Мельмот скиталец
Шрифт:
На следующий день холод и мрак возымели свое действие, да иначе и быть не могло. Узники принялись кричать, моля, чтобы их освободили, и стучали в тюремную дверь — громко и долго. Они восклицали, что готовы подвергнуться любому наказанию. Накануне еще они больше всего боялись, что придут монахи, теперь они на коленях призывали их к себе. Какой насмешкой над человеком оборачиваются самые страшные превратности его жизни! Они молили теперь о том, чего всего сутки назад хотели избежать любой ценой. Потом голод стал мучить их все сильнее, они отошли от двери и стали ползать по полу поодаль друг от друга. Поодаль! Как я подстерегал этот миг! Немного понадобилось времени, чтобы их разделила вражда. О, какое это было для меня наслаждение! Он не могли скрыть друг от друга всей мерзости одолевавшего их обоих страдания. Одно дело, когда любовники восседают на роскошном пиршестве, и другое — когда они валяются во мраке, обуреваемые голодом — чувством, таким непохожим на тот аппетит, который приходится возбуждать всяческими приправами; даже сошедшую с неба Венеру голод может заставить отдаться за кусок хлеба. На вторую ночь они бредили и стонали (как то уже случалось), но в разгаре всех этих мук (надо отдать справедливость женщинам, которых я ненавижу так же, как и мужчин) муж часто обвинял жену в том, что она — виновница всех их страданий, жена же ни разу его ни в чем не упрекнула. Стоны ее, правда, могли стать ему горьким упреком, но за все время она не произнесла ни единого слова, которое могло бы причинить ему боль.

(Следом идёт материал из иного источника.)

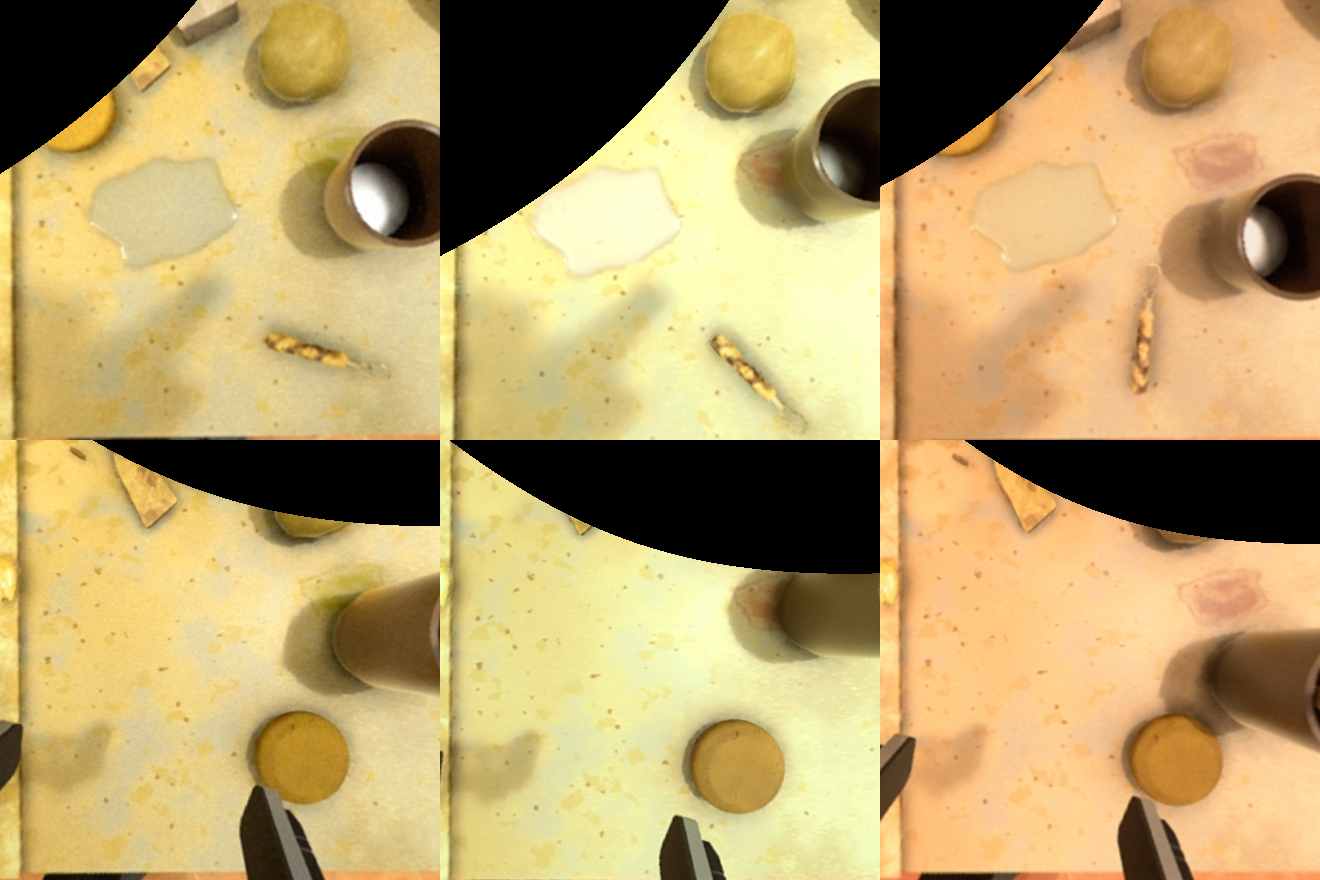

Однако в проявлениях их чувств произошла перемена, которая не укрылась от моих глаз. Первый день они льнули друг к другу, и в каждом их движении можно было ощутить, что оба они составляют нечто единое. На другой день мужчина боролся за жизнь уже один, женщина только беспомощно стонала. На третью ночь — можно ли это все рассказать?.. Но ведь вы же сами просили, чтобы я продолжал, — они прошли сквозь исполненную ужаса и отвращения пытку — пытку голодом; она постепенно разрывала все связующие их нити — любви, страсти, добросердечия. Обуреваемые муками, они возненавидели друг друга, они, верно, стали бы осыпать друг друга проклятьями, если бы у них хватило на это сил. На четвертую ночь я услышал отчаянный крик женщины: любовник ее, не помня себя от голода, впился зубами ей в плечо; лоно, на котором он столько раз вкушал наслаждение, превратилось теперь для него в кусок мяса.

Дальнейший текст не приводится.